Despite assurances from Israel that Jordan would not be attacked if it remained neutral, Israeli and Jordanian forces clashed in East Jerusalem, and King Hussein joined Egypt and Syria in the third Arab- Israel war in June 1967.
The June 1967 war was a watershed in the modern history of Jordan. Within 48 hours Israeli forces had overrun the entire territory west of the Jordan River, capturing Bethlehem, Hebron, Jericho, Nablus, Ram Allah, Janin, and the city of Jerusalem. Jordan suffered heavy casualties and lost one- third of its most fertile land, and its already overburdened economy was faced with supporting some 200,000 new refugees. Hussein had regarded entering the war [against Israel] as the lesser of two evils; he believed that, if he had not joined Egypt and Syria, they would have supported the Palestinians in overthrowing his regime. The loss of the West Bank and Jerusalem, devastating as it was, was preferable to the loss of his kingdom.
Despite the fact that an Arab summit meeting held in Khartoum in August 1967 passed the "three no's" resolution - -no peace with Israel, no recognition of Israel, and no negotiations with Israel-- King Hussein resumed his secret negotiations with Israel over the disposition of the West Bank and East Jerusalem. Relations with Israel were thus inseparably linked to the future of the Palestinians.

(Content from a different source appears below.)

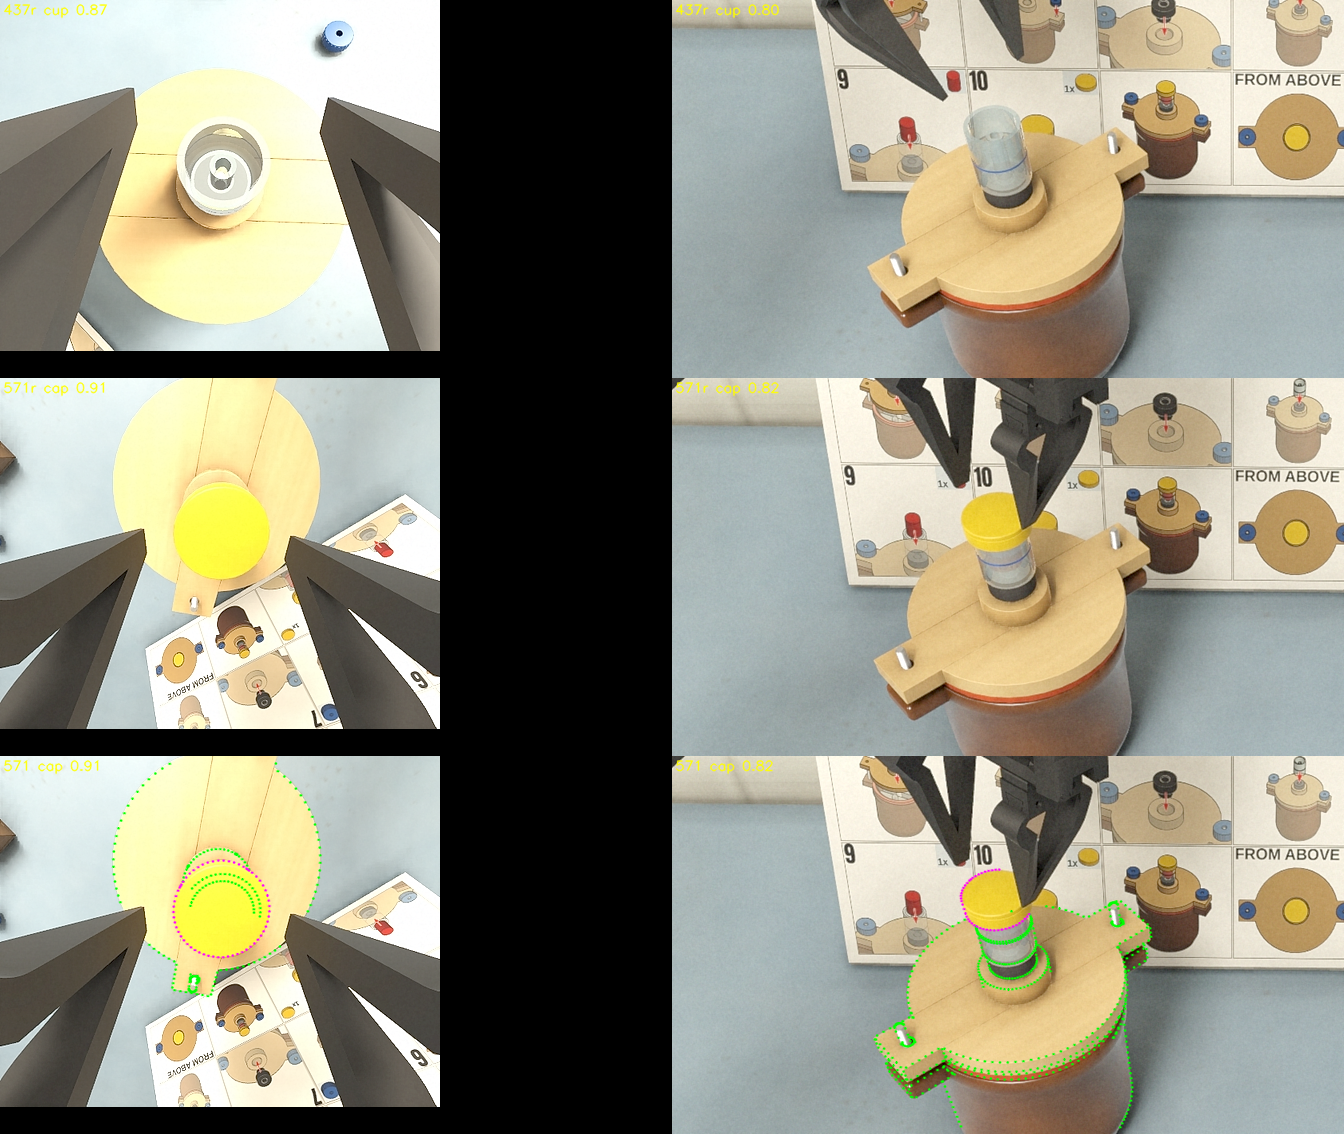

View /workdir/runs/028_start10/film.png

While privately willing to recognize the state of Israel and to cooperate with it across a wide range of issues, Hussein unrealistically sought the return of all the [Palestinian] territory lost to Jordanian rule, so he was not prepared to sign a peace treaty with the Jewish state. The two nations were no longer enemies, and cooperated against PLO terrorism, but there was little progress toward a lasting peace.